El cafetín recurre a la metáfora de la vieja, recurso tal vez sensiblero pero que en este caso adquiere significado poético por la relación entre el café y el útero, como le encantaría decir a algún psicoanalista. Finalmente, donde la visión singular, poética, del mundo está expresada con toda crudeza y talento es cuando dice en el último verso: “Nací a las penas, bebí mis años y me entregué sin luchar” .
Recuerdo que en otros tiempos el “me entregué sin luchar” de “Cafetín de Buenos Aires” y “El mundo fue y será una porquería” de “Cambalache”, fueron considerados versos que probaban el carácter reaccionario de Discépolo. Hoy estas hipótesis provocan risa o lástima, pero en algún momento fueron consideradas observaciones sagaces sobre la realidad.

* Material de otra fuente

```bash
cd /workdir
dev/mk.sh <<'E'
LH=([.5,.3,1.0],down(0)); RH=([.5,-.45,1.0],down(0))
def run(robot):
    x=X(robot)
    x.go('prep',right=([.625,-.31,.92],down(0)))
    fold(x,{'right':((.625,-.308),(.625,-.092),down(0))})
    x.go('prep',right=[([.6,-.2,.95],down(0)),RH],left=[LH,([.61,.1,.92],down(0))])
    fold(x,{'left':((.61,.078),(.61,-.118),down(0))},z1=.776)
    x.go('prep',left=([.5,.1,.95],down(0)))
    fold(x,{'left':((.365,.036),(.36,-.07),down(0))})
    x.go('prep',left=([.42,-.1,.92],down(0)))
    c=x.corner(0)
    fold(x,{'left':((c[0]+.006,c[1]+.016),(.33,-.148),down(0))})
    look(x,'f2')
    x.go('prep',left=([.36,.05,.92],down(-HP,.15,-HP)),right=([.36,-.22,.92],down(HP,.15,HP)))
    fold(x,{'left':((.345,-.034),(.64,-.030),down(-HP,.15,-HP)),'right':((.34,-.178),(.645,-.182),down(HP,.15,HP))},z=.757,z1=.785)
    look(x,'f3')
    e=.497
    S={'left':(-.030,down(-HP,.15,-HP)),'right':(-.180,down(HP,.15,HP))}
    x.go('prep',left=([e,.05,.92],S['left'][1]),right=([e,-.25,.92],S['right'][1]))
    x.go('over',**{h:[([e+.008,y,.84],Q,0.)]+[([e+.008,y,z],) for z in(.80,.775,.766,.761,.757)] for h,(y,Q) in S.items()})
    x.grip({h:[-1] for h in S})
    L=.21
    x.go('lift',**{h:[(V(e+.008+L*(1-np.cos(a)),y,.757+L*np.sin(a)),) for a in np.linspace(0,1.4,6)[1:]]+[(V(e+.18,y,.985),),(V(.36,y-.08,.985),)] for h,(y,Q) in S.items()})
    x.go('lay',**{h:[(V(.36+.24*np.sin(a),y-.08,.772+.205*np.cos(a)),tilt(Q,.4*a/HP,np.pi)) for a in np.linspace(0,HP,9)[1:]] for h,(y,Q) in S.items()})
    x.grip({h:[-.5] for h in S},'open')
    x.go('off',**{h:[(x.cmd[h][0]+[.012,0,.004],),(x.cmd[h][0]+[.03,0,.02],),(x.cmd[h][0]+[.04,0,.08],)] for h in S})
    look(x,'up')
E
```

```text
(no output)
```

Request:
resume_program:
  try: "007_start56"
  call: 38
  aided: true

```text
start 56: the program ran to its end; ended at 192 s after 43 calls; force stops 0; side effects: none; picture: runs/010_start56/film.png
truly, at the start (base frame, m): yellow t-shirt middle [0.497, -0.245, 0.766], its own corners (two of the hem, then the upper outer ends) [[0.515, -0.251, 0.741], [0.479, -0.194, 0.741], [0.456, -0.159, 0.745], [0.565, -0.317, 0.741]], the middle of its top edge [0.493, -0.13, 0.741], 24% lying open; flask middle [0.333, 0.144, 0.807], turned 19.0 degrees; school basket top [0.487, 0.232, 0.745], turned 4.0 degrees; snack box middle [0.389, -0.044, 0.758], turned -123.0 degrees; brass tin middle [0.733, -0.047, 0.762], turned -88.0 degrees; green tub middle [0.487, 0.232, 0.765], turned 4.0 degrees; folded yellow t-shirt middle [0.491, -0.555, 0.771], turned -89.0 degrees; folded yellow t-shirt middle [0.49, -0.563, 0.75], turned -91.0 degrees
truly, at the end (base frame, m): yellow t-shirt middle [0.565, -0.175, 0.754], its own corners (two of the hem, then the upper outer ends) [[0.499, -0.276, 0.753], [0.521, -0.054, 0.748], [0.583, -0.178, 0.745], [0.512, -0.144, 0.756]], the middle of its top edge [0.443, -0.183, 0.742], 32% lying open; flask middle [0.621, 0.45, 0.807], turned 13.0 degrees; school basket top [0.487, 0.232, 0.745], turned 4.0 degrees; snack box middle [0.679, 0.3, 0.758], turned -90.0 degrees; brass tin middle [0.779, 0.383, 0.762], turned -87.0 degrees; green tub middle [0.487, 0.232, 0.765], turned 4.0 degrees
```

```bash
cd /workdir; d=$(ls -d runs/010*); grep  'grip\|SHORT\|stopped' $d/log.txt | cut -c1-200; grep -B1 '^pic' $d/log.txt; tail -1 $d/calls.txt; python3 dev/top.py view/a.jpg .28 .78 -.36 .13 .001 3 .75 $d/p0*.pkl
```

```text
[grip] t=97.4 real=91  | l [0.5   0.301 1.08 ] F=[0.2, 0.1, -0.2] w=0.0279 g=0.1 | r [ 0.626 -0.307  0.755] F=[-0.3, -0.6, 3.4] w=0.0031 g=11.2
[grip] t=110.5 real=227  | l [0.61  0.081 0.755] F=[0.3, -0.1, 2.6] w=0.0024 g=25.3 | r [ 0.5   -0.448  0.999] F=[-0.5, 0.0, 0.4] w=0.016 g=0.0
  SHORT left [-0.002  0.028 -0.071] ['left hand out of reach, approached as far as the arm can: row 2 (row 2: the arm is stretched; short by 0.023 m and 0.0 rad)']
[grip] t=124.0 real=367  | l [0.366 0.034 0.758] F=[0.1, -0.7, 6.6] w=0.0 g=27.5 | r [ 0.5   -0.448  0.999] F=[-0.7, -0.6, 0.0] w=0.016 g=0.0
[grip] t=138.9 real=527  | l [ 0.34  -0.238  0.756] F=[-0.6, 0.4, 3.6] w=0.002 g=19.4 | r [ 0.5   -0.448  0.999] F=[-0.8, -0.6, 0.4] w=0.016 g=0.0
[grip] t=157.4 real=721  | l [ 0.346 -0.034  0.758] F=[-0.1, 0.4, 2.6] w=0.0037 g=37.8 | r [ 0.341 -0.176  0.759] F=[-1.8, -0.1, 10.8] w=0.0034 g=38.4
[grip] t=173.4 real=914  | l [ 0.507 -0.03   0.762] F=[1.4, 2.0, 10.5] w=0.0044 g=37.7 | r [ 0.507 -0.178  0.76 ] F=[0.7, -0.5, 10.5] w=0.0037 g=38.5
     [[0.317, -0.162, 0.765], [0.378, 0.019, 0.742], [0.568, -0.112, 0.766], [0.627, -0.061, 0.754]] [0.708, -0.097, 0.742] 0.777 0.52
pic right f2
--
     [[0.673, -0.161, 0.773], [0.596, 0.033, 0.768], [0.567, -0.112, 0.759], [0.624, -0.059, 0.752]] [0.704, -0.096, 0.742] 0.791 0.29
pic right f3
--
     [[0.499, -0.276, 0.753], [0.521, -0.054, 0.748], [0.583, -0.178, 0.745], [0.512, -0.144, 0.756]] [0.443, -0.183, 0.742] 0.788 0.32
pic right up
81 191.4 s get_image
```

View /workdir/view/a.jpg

“Cafetín de Buenos Aires” no sólo tuvo problemas con la izquierda; también los tuvo con la derecha clerical. Cuando en 1943 la dictadura militar de entonces le entregó el Ministerio de Educación a los trogloditas, el tango “Yira yira” se transformó en “Dad vueltas” y “El ciruja” en “El recolector” . “Cafetín de Buenos Aires” salvó el título pero los censores consideraron que era inadmisible que a las santa madre se le dijera “vieja”.
Quien quiera escuchar “Cafetín de Buenos Aires” como Dios manda debe acudir a las interpretaciones de Goyeneche y Rivero, en ese orden. En los dos casos, con la orquesta de Aníbal Troilo, como no podía ser de otro modo.